Kernel testing and regressions: an example
Consider, for example, the realtime rlimits feature, which can be used to enable otherwise unprivileged users to run processes with elevated priority. Andreas Steinmetz recently noticed that this feature does not work in the 2.6.13-rc3 kernel. This would seem to be just the sort of feedback the process needs: a user, testing a feature in a -rc kernel, found a bug and provided a patch to fix it. As a result, that particular bug will not be present in 2.6.13.
The only problem is that, as confirmed by Ingo Molnar, the bug is a little older than that. In fact, the realtime resource limit feature does not work at all in the stable 2.6.12 kernel, and nobody noticed until now. This is a feature which can be tested by just about anybody, but that work clearly had not been done. Given that nobody appears to be using this feature, Ingo is not confident that the fix can go into a 2.6.12 stable release; this one will have to wait for 2.6.13.

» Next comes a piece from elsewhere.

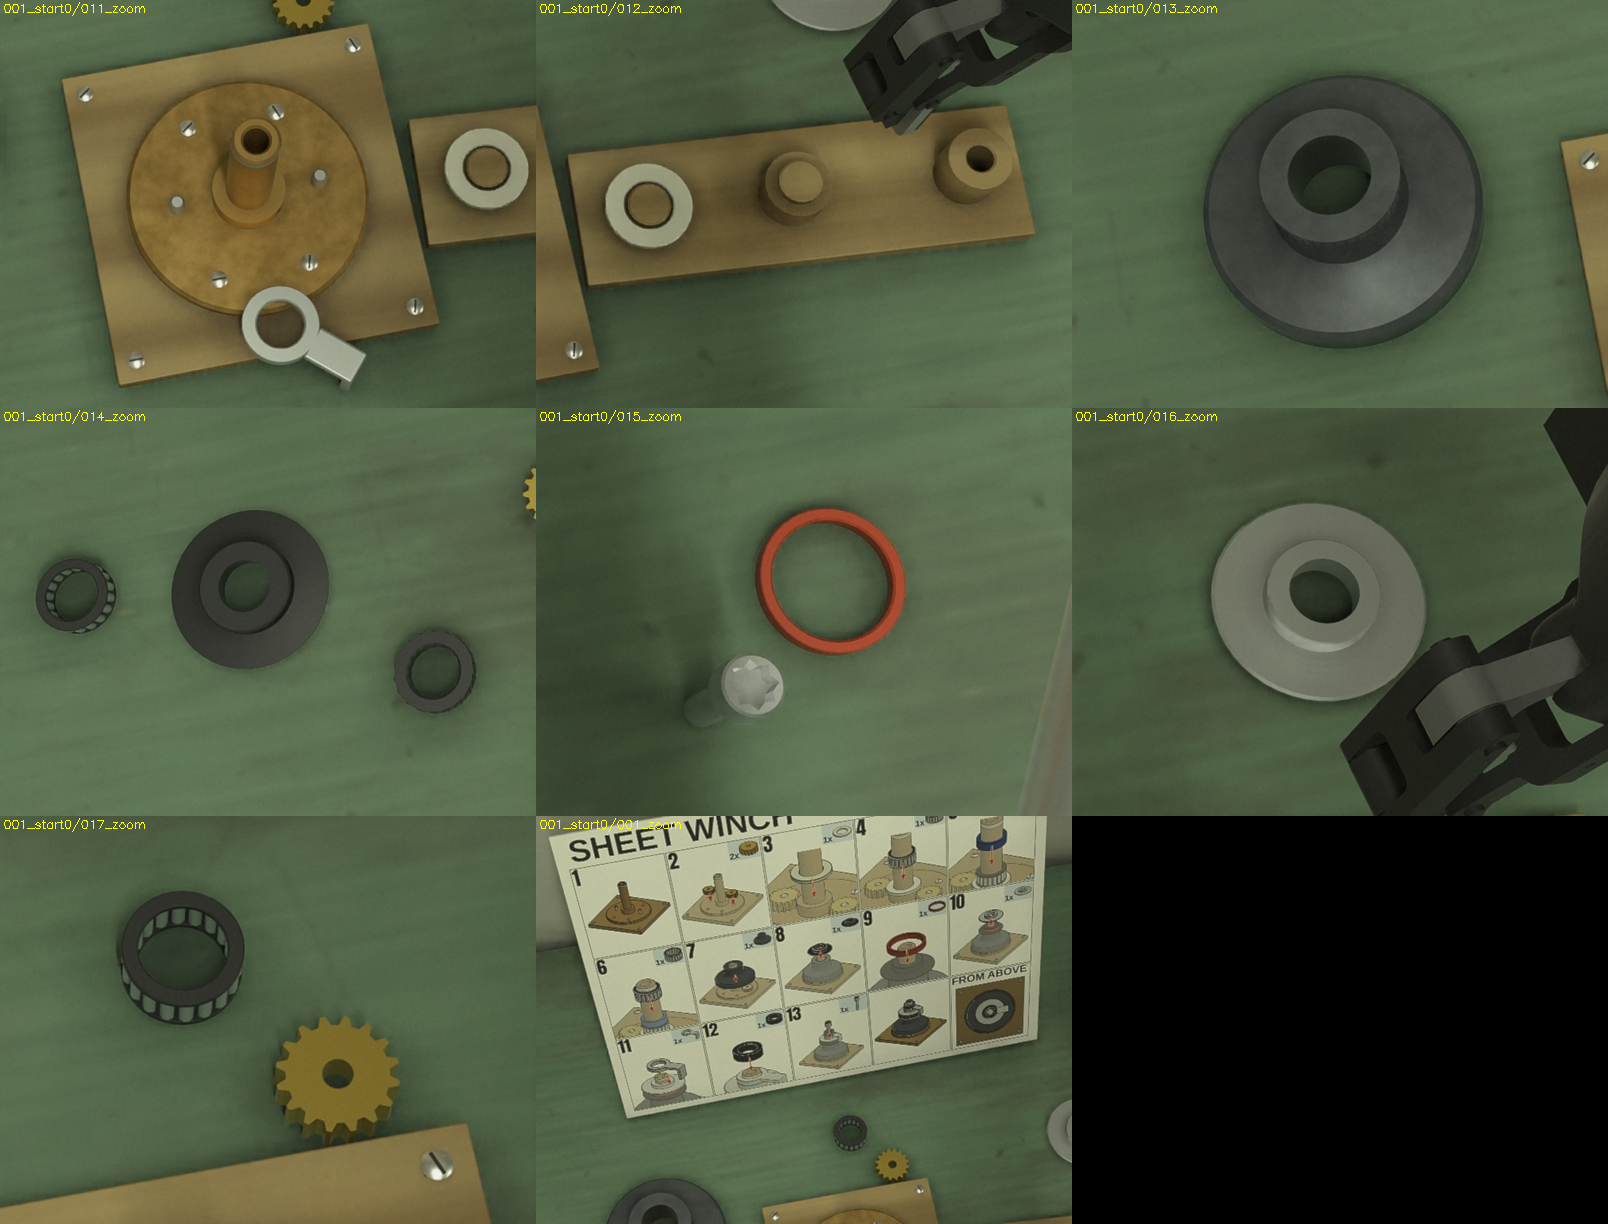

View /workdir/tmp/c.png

It should be said that testing realtime resource limits is not an entirely
straightforward operation; setting that limit requires changes to the PAM
library, C library, and the shells as well. Very few distributions - and
no major ones - are shipping those changes at this time. Even so,
unprivileged realtime scheduling is a feature that a number of people had
been asking for. It is a little surprising that none of those people
noticed that it failed to work in a major kernel release. Getting
comprehensive testing coverage for the kernel is clearly still a problem -
even before drivers are taken into account.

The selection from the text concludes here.